Read The Iron Grail Page 16


  The king’s lodge would be left alone for a while, at Urtha’s specific order. It had not been burned, though was badly ransacked and the roof broken through. But it could be lived in, and counsel could be held there. This was not a gesture of magnanimity on Urtha’s part, simply practical. His priority was to erect good quarters for his new army, good living space for the survivors of his own clan.

  Meanwhile, four forges were re-established close to the well and were soon in hot production, repairing weapons and armour, fashioning the tools that would be needed for the general rebuilding itself.

  Out on the Plain of MaegCatha the carrion birds had come to feast. Some picked at the eyes and throats of those of Urtha’s people who had fallen in the battle; it would be a while before the remains could be taken from the field. Others, spectral birds, white-plumed, red-eyed, strangely slow in their searching flight as if they hopped and flew through water, feasted on the fast-corrupting sprawl of those who had died from Ghostland. Grey faces, bodies clad in rusted iron, arms uplifted in despair greeted the talons and hooked bills of these feeders on the twice-dead.

  It was a grim sight. It was not possible to survey it without feeling subdued by the display of coiling guts and arching backs, blood-blackened grinning mouths widened by the sword.

  Standing close to Urtha on the ramparts, I overheard Ullanna say to him, ‘I don’t understand. Why did they come out of the Otherworld? What can they have hoped to achieve in this drab and dreary land? They had lived life to the full, they had died in battle, they had a new life in a country where all was kind to them, where they would meet their sons and daughters in due time. Why cross back to this godforsaken plain?’

  Urtha hesitated a long time before he answered. ‘Why does a wild horse run towards a thorn thicket?’

  She frowned. ‘Well, perhaps because it’s being pursued. Men are pursuing it. Or perhaps wolves. It finds a way to escape.’
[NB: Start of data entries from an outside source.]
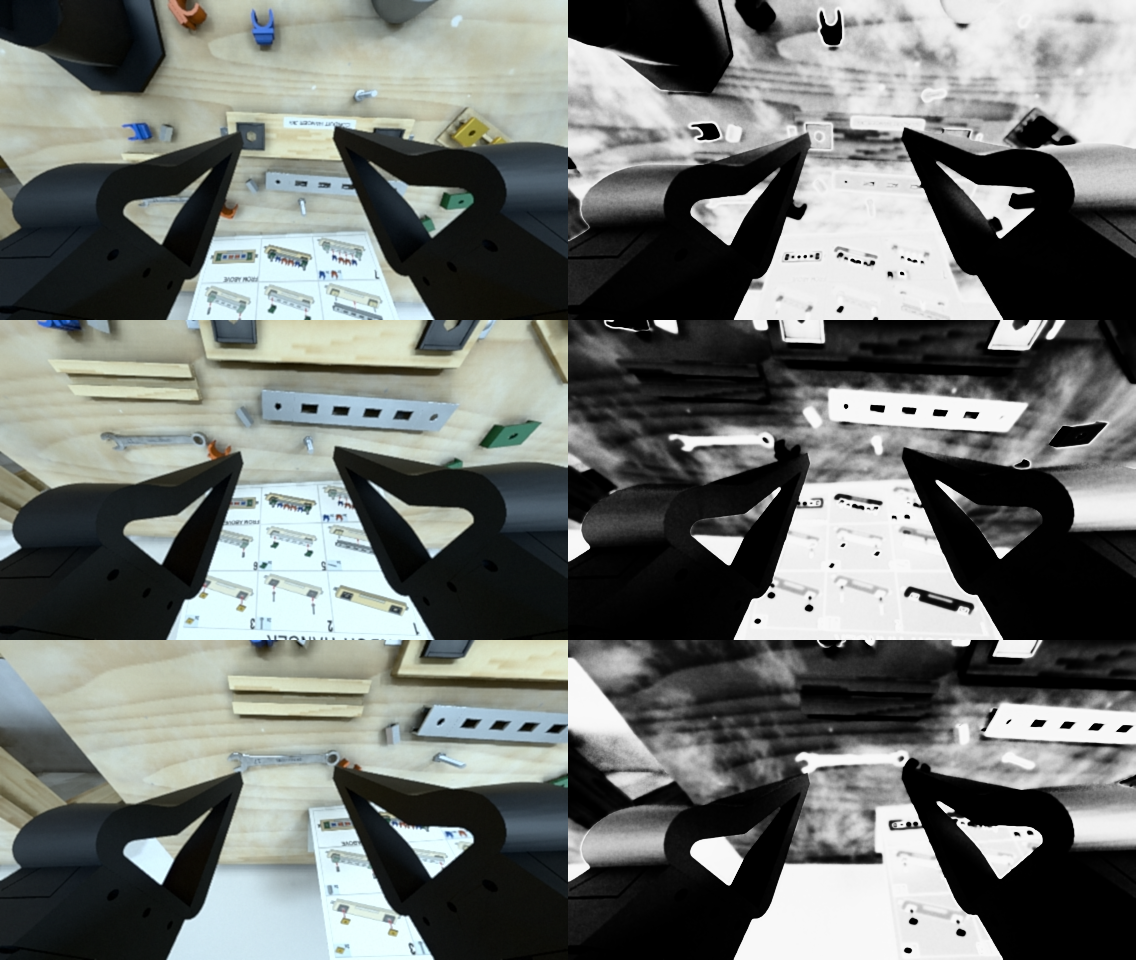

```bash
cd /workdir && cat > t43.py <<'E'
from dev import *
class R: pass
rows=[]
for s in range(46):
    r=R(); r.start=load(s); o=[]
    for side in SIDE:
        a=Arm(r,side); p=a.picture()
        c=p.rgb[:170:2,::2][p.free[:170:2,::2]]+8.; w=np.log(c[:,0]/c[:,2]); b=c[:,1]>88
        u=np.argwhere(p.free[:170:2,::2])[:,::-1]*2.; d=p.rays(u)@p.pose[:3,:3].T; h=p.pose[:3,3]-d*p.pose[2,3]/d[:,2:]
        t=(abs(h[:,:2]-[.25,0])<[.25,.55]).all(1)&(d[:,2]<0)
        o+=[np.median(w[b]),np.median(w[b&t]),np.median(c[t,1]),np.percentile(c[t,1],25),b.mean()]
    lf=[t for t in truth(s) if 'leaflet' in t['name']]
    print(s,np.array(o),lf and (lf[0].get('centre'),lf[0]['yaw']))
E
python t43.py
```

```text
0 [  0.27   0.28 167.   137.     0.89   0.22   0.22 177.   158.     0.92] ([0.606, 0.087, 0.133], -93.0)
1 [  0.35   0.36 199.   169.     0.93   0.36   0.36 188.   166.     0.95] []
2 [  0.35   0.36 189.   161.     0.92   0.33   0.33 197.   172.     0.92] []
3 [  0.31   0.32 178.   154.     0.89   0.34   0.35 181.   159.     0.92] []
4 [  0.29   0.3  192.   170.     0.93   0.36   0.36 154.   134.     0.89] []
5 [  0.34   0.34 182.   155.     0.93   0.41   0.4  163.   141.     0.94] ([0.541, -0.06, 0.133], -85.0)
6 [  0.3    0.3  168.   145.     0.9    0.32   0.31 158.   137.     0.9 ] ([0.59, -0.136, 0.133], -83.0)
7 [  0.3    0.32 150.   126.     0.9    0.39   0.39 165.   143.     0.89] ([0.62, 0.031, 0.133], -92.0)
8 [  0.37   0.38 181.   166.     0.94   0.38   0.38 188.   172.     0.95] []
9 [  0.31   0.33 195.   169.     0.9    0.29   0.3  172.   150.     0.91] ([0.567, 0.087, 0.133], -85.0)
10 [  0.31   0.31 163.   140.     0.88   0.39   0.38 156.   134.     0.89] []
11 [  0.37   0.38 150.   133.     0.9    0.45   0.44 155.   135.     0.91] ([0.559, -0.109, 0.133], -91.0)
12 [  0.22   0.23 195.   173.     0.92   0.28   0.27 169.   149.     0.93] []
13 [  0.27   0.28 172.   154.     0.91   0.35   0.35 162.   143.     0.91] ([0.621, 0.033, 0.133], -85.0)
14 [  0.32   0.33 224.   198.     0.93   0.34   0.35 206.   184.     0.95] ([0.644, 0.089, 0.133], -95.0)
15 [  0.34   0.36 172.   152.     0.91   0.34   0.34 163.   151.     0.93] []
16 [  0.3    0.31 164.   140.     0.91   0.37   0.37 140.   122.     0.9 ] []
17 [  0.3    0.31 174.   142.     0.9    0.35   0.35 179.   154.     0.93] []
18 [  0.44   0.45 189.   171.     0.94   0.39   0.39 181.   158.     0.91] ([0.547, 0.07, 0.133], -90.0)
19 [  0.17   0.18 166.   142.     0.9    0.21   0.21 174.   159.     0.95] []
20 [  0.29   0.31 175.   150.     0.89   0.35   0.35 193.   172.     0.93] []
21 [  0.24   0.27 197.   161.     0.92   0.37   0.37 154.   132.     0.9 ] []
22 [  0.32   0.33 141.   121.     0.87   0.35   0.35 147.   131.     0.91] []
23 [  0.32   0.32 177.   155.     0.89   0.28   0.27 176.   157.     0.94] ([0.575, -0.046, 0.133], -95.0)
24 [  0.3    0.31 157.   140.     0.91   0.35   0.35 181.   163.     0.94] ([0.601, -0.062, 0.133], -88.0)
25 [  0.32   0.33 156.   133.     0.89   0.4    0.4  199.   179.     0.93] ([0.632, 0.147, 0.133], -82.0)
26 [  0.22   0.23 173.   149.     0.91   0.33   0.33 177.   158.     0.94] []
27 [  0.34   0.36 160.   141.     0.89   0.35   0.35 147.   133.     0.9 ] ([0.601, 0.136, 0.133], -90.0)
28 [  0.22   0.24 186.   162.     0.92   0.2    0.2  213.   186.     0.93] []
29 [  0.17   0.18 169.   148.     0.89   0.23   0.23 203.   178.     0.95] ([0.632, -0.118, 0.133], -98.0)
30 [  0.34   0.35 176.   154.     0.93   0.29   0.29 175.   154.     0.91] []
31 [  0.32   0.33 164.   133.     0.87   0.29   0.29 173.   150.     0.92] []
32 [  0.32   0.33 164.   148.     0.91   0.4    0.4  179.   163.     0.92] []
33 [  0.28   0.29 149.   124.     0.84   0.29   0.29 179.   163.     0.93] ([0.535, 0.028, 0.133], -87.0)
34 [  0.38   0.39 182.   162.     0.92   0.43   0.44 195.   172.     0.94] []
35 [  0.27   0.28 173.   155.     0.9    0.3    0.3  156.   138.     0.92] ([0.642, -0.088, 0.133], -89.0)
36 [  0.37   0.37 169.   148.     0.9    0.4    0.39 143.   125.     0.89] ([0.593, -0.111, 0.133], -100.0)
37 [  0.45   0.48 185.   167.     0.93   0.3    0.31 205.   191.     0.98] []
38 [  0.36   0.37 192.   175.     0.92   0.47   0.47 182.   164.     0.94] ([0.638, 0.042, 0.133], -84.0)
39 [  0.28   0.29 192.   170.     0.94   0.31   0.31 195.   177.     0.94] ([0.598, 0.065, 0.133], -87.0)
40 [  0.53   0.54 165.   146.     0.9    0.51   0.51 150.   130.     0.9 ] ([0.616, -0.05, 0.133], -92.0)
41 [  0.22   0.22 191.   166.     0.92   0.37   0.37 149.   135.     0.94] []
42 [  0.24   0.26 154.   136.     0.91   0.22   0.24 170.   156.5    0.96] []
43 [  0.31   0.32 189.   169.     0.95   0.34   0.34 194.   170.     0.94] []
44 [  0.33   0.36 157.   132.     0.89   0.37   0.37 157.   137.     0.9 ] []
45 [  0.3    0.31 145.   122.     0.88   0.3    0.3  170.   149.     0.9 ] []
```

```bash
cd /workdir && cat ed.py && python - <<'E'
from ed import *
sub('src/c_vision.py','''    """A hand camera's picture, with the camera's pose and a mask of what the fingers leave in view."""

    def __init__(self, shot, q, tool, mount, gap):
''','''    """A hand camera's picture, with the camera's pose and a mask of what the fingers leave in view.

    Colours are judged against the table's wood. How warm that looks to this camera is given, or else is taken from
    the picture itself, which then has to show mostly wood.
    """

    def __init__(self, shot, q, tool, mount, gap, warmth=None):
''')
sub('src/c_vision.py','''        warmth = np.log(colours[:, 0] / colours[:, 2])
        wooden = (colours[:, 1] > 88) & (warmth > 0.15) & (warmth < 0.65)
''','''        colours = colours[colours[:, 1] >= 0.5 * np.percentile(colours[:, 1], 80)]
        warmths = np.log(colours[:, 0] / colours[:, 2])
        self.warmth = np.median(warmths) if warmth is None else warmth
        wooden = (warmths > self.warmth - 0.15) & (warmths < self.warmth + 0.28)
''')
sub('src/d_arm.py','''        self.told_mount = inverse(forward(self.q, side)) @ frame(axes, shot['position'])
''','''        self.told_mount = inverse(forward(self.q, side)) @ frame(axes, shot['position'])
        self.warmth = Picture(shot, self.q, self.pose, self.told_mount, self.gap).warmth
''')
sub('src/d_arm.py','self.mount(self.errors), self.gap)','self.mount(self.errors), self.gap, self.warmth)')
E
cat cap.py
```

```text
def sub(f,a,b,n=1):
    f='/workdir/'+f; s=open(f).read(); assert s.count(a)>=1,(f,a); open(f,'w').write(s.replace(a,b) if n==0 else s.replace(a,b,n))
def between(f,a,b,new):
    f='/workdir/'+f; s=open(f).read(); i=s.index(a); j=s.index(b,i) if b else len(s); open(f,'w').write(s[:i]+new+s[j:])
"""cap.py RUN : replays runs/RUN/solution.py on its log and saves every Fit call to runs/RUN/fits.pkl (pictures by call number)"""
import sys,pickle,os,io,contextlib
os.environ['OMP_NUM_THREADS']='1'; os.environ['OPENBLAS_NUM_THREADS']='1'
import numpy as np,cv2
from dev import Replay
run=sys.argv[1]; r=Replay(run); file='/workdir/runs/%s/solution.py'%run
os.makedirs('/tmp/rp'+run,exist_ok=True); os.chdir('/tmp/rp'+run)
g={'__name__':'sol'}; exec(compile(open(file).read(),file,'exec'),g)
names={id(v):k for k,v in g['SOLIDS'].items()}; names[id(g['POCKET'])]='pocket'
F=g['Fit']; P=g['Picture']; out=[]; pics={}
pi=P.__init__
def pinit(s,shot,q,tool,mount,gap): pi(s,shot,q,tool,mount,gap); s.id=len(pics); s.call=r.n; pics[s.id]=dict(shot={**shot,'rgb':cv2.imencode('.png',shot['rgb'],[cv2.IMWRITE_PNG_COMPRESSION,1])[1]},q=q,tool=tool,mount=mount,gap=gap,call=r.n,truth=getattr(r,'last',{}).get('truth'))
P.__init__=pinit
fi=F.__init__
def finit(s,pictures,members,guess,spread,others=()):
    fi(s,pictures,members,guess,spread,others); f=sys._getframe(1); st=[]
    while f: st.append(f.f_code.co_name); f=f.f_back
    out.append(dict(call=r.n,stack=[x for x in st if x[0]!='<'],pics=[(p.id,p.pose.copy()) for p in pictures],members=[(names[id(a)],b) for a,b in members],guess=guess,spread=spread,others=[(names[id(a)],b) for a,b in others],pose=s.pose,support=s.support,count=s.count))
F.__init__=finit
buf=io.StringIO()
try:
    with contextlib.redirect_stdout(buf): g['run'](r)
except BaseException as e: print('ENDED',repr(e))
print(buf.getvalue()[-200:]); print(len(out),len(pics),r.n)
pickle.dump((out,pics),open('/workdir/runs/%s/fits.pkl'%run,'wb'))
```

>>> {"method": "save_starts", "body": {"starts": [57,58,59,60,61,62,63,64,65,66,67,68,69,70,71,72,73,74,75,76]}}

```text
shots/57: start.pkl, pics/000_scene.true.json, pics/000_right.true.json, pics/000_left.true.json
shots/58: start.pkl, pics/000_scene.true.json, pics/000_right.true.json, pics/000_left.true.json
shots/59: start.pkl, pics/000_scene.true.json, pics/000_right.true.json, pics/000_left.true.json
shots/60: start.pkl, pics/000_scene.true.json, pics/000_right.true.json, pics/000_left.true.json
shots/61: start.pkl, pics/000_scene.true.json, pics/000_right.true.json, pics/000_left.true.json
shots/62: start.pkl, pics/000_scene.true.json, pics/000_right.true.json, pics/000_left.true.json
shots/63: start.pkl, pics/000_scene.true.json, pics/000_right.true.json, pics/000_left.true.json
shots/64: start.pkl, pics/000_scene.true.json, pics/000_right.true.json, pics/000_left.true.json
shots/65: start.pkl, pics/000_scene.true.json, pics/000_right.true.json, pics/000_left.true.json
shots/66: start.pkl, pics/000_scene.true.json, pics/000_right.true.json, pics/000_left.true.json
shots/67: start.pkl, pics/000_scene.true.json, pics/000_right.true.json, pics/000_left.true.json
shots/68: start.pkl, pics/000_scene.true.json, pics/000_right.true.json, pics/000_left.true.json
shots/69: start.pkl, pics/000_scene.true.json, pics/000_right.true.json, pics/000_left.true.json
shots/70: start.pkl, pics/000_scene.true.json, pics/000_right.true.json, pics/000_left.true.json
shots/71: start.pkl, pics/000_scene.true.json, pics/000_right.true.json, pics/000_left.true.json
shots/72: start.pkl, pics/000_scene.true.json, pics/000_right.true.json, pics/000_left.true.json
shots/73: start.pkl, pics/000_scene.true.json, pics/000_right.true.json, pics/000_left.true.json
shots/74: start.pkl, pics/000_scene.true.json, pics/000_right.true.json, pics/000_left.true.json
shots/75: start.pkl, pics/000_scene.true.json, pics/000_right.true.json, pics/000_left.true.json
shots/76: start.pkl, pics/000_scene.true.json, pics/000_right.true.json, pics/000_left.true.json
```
  ‘Why does a wide-eyed calf run into the maw of a wicker-walled trap, to be captured and marked, led away and slaughtered?’

  ‘Because it’s being driven. Men are driving it.’

  ‘So: either escaping or being driven to do the deed.’

  Ullanna laughed and leaned on the warlord’s shoulder. ‘I see what you’re driving at! But we’re not the best qualified to answer the question.’ She glanced at me as she spoke. ‘What about you, Merlin? Do you have an insight for us?’

  ‘A glimmer of one,’ I answered, and she acknowledged my words with a little nod of the head.

  I had already spoken to Urtha about my suspicions concerning the Shadows of Heroes, that they were a divided host of Dead and Unborn, and that though he certainly had allies among their ranks, distinguishing friend from foe would take some time. What I couldn’t address was the reason for the division, though my suspicions on that front were growing as well. I would need to go back across the river, and journey more deeply into Ghostland than the small sanctuary where the children, dislocated from their own world, had been nurtured and protected by the modronae.

  Behind us, in one of the open spaces, Kymon was riding a grey pony in tighter and tighter circles, getting the animal used to his feet, his weight, his use of the reins. He looked very much the small man in control. Then his father asked, ‘Where is Munda? I haven’t seen the girl since we entered the fortress last night.’

  Both he and Ullanna looked at me, as if I might have known her whereabouts, but the last I’d seen of the girl she was walking towards the far end of the hill, where the apparition of the great Donn had faded, and the reckless Cymbrii had disappeared.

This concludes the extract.